図2(a)には、MZ型光変調器5のデータ変調信号に対する光出力特性を示している。同特性は、電極21,23間の電位差を半波長電圧VΠで正規化した値と、出力光との関係を示しており、実線は出力光パワーの特性S1、点線は出力光電界の特性S2を表している。特性S1,S2に示すように、MZ型光変調器5の出力光は電位差の変化に対して周期的に増減する特性を示す。ここで、特性S2が極大となる出力光電界の位相(光位相)“0”に対応する電位差と、特性S2が極小となる出力光電界の位相(光位相)“π”に対応する電位差との間で、データ変調信号を変化させれば、BPSK変調された光変調信号を得ることができる。詳細には、データ変調信号の直流バイアスを半波長電圧VΠに設定し、データ変調信号の振幅を2×VΠに設定することで、BPSK変調が実現できる。図2(b)は、このようにしてBPSK変調された光変調信号(二乗検波波形)を示している。
オートバイアスコントロール回路11は、光検出素子9から受けた検出信号に基づいて、直流バイアス電圧を適正値に保って電極23に印加する。このときのバイアス電圧の制御方法は公知の方法(特開平8−248366号公報等に記載の方法)を採用できる。また、オートバイアスコントロール回路11は、クロスポイント変動検出回路13から出力される目標値に応じて、その目標値に応じた直流バイアス電圧を電極23に印加する機能も有する。
クロスポイント変動検出回路13は、データ変調信号におけるクロスポイントの変動を検出することによって、光変調信号の歪を予測する回路である。すなわち、クロスポイント変動検出回路13は、積分器であるローパスフィルター25を含んでおり、ローパスフィルター25を介して、増幅器7が印加するデータ変調信号を受信する。特殊な例を除いては、光通信でのマーク率は50%であるので、ローパスフィルター25を介してモニタしたデータ変調信号のレベルはクロスポイントレベルを示す。このときのクロスポイントの検出には、クロスポイントがずれた場合にNRZ信号の平均電圧にオフセットが発生することが利用される(図8)。
さらに、クロスポイント変動検出回路13は、モニタしたクロスポイントレベルの変動に対して、データ変調信号に重畳される直流バイアス電圧の目標値(最適値)を決定し、その目標値で直流バイアス電圧を印加するようにオートバイアスコントロール回路11を制御する。詳細には、クロスポイント変動検出回路13は、モニタされるクロスポイントレベルに対する直流バイアス電圧の目標値を、内蔵するデータ記憶部内にLUT(Look Up Table)として予め記憶しており、このLUTを参照することにより、クロスポイント変動に対する目標値を決定する。なお、クロスポイント変動検出回路13は、LUTを利用して直流バイアス電圧を制御しているが、この制御をアナログ回路を利用した帰還制御によって実行してもよい。

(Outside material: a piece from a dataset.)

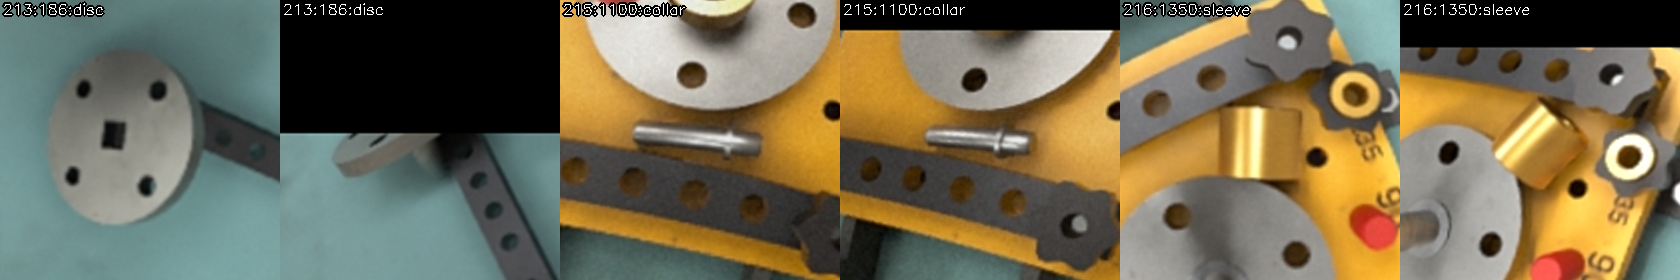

ここで、クロスポイント変動検出回路13内のLUTの設定値について説明する。なお、以下の説明では、クロスポイントの位置を、極小値とクロスポイントとの差のデータ変調信号の振幅に対する割合で評価するものとする。
図3(a)には、MZ型光変調器5に印加されるデータ変調信号のアイパターンの一例を示しており、図3(b)には、このデータ変調信号に対してMZ型光変調器5から出力される光変調信号の二乗検波波形のアイパターンを示している。このようにデータ変調信号のクロスポイントずれが無い場合には、光変調信号の歪も少ない。ここで、図3はクロスポイントが50%の状態を示している。一方、図3(c)には、クロスポイントがずれたデータ変調信号のアイパターン、すなわちクロスポイントが70%の場合の波形を示し、図3(d)には、このデータ変調信号に対する光変調信号の二乗検波波形のアイパターンを示している。データ変調信号にクロスポイント変動(偏り)が発生すると、二乗検波波形の立ち上がりおよび立下りの間隔が揺らぐ歪(ジッタ)として観測されてしまう。この場合、光信号を受信した際にBPSK信号の位相判定を誤る確率が増加してしまう。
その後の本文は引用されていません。